Snake, like Tyler Durden before him, has a penchant for cool leather jackets.

It doesn't hurt that the camera is so darn in love with him. Hideo Kojima, more than any other video game developer, knows how to make a character look cool. Snake - whichever version of Snake we're talking about - is always cut more like a kung fu master than a body builder. Strong, but not overly muscular, Kojima emphasises Snake's pretty looks as much as his sheer power. Even his less human characteristics like his shrapnel horn and metal prosthetic hand in The Phantom Pain look less demonic than gently ripped from Hellboy. Snake is less Schwarzenegger or Van Damme than he is Ryan Gosling or Tom Cruise. While everyone's tastes are different, it seems clear that Snake is designed to be something of a sexy beast.

This deification of Snake is important because it makes the player identify with this character when we really shouldn't. We go along with him because he looks like a solid dude who gets to do awesome stuff. He and his amazingly named Diamond Dogs army get to live out the testosterone-fueled machismo fantasy they'd been eating up since day one. They get to wear cool gear, handle cool weapons, and grumble cool lines like "Cipher sent us to hell. But we're going even deeper." Whether intentional or not, Kojima's stylised, fetishistic view of military life seems to be saying "This is why people go to war: to enact the media that excited them so much."

In other words, Snake doesn't have to do anything overtly evil for us to determine that he's not exactly the nicest man. It's just that so many war games put the player in the role of a psychopath that we simply take his egregious actions for granted.

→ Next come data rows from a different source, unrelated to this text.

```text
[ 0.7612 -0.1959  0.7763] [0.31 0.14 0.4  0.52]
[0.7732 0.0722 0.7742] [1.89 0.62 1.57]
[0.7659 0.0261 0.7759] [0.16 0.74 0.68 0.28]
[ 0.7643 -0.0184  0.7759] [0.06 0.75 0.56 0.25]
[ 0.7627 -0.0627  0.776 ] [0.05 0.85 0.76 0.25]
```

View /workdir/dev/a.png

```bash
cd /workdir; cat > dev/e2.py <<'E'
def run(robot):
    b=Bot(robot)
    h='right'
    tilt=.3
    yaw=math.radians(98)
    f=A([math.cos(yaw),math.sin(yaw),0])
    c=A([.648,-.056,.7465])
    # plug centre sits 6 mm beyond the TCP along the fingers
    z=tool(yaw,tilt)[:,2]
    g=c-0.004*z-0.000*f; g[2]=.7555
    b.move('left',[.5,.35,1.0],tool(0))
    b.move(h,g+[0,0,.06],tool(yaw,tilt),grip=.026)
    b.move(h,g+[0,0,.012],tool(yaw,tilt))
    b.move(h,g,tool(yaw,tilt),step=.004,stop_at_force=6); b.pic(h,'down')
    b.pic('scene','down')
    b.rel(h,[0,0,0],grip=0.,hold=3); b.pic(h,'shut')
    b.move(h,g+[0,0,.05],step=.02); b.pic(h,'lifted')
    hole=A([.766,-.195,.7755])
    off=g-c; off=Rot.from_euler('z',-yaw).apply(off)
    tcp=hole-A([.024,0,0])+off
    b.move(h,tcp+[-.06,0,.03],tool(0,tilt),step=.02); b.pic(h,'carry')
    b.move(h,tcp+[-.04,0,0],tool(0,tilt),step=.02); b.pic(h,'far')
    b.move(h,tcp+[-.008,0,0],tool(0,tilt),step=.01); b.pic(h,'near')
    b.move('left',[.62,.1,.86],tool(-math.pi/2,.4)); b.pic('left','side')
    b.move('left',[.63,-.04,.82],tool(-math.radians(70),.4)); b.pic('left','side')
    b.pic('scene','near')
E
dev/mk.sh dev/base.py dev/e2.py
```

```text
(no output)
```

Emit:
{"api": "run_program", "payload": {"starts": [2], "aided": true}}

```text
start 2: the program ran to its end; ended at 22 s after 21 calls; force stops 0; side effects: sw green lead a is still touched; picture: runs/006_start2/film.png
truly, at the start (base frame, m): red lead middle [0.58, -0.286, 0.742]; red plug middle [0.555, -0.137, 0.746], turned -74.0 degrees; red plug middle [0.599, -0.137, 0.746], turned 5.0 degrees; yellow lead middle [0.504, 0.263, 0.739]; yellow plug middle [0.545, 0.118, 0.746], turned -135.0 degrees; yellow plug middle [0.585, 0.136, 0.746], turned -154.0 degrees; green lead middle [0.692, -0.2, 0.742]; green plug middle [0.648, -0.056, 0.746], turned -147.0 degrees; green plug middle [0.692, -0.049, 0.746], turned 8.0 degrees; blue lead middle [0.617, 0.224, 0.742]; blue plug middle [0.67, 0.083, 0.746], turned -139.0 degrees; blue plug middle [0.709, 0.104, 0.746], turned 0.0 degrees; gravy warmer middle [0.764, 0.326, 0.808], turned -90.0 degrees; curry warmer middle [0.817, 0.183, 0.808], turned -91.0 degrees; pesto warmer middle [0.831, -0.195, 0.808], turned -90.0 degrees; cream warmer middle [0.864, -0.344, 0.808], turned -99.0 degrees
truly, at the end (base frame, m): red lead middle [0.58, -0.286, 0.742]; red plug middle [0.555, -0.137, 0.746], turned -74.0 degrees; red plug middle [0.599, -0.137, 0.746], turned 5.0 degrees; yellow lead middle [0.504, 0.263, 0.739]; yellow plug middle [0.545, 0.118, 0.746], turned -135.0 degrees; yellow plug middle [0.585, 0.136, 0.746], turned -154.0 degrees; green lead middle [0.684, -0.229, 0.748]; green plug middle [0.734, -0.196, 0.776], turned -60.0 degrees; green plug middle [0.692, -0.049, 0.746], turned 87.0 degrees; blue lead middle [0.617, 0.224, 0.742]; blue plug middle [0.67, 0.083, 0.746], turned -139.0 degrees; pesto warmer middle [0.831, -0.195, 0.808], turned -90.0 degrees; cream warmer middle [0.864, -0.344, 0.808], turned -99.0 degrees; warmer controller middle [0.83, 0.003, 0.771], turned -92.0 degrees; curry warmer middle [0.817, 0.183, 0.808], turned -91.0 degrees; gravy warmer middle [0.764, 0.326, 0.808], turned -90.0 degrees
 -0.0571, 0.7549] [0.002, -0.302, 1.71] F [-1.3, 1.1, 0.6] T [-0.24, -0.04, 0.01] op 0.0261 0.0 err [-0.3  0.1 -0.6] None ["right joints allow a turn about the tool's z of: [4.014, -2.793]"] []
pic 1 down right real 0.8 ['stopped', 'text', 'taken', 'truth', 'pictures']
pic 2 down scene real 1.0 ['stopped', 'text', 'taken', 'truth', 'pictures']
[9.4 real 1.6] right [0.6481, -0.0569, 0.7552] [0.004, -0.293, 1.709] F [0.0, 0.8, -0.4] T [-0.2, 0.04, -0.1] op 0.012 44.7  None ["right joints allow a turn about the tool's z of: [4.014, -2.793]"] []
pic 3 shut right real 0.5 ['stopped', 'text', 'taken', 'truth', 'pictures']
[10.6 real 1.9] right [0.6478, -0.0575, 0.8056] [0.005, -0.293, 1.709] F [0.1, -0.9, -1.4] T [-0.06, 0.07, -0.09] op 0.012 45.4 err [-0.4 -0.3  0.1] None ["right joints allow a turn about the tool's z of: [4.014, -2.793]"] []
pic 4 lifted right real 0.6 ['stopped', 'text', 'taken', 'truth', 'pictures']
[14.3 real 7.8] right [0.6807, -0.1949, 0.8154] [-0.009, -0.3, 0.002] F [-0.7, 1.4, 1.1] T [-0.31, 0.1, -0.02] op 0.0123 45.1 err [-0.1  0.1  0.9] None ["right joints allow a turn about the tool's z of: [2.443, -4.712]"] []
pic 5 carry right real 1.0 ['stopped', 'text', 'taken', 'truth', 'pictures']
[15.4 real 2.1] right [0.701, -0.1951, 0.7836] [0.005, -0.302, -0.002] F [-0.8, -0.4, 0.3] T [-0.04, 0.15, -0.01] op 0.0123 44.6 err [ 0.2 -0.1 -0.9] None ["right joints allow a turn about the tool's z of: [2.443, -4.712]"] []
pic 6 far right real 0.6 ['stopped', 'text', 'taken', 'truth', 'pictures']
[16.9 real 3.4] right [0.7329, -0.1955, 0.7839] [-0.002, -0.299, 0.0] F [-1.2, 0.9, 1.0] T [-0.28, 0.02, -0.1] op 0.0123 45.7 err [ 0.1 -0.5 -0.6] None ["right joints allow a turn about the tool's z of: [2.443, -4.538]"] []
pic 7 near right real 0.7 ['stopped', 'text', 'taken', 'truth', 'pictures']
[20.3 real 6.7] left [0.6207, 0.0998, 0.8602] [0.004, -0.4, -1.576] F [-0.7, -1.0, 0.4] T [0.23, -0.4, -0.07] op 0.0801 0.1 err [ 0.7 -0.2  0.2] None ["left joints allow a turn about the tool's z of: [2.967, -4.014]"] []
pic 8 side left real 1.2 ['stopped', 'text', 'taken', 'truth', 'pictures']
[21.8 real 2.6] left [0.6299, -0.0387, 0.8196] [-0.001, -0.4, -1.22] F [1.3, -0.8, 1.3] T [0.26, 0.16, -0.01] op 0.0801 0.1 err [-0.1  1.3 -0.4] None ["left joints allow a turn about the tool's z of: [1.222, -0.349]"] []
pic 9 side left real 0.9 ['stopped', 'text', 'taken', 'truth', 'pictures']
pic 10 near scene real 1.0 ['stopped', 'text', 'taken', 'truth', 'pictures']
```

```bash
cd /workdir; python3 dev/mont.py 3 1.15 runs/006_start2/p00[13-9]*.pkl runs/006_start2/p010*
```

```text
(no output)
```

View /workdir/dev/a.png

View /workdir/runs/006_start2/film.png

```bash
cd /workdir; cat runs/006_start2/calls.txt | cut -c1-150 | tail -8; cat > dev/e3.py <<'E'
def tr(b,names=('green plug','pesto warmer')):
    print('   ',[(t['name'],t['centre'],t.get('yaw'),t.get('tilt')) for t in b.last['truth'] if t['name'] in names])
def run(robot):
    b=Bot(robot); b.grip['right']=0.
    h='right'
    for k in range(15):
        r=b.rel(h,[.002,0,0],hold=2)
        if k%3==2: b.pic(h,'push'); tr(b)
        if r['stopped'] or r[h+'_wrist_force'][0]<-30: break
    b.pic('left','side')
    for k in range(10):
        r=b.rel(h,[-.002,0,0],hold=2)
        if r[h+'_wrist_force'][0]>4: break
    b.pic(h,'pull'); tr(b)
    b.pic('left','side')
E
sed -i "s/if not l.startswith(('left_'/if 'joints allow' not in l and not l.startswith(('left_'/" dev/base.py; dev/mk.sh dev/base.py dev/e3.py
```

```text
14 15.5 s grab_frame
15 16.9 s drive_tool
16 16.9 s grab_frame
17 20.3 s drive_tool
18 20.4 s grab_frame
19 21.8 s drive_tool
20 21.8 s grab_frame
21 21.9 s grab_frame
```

Hideo Kojima may detest war, but he's simultaneously in love with the cinematic flair of it all. And who wouldn't be? Helicopters, horses, explosions, jeeps, sandstorms, sniper standoffs, strategic battle plans and desperate people in trying times are all rife with captivating imagery. It seems that Kojima's philosophy is that war is hell, but war in video games is heaven. By framing the game around an unreliable narrator, Kojima is able to have his "horrible and badass" cake and eat too. Snake, like Tyler Durden before him, is an idea - and an initially alluring one at that. But upon closer examination, his will is not one to be emulated.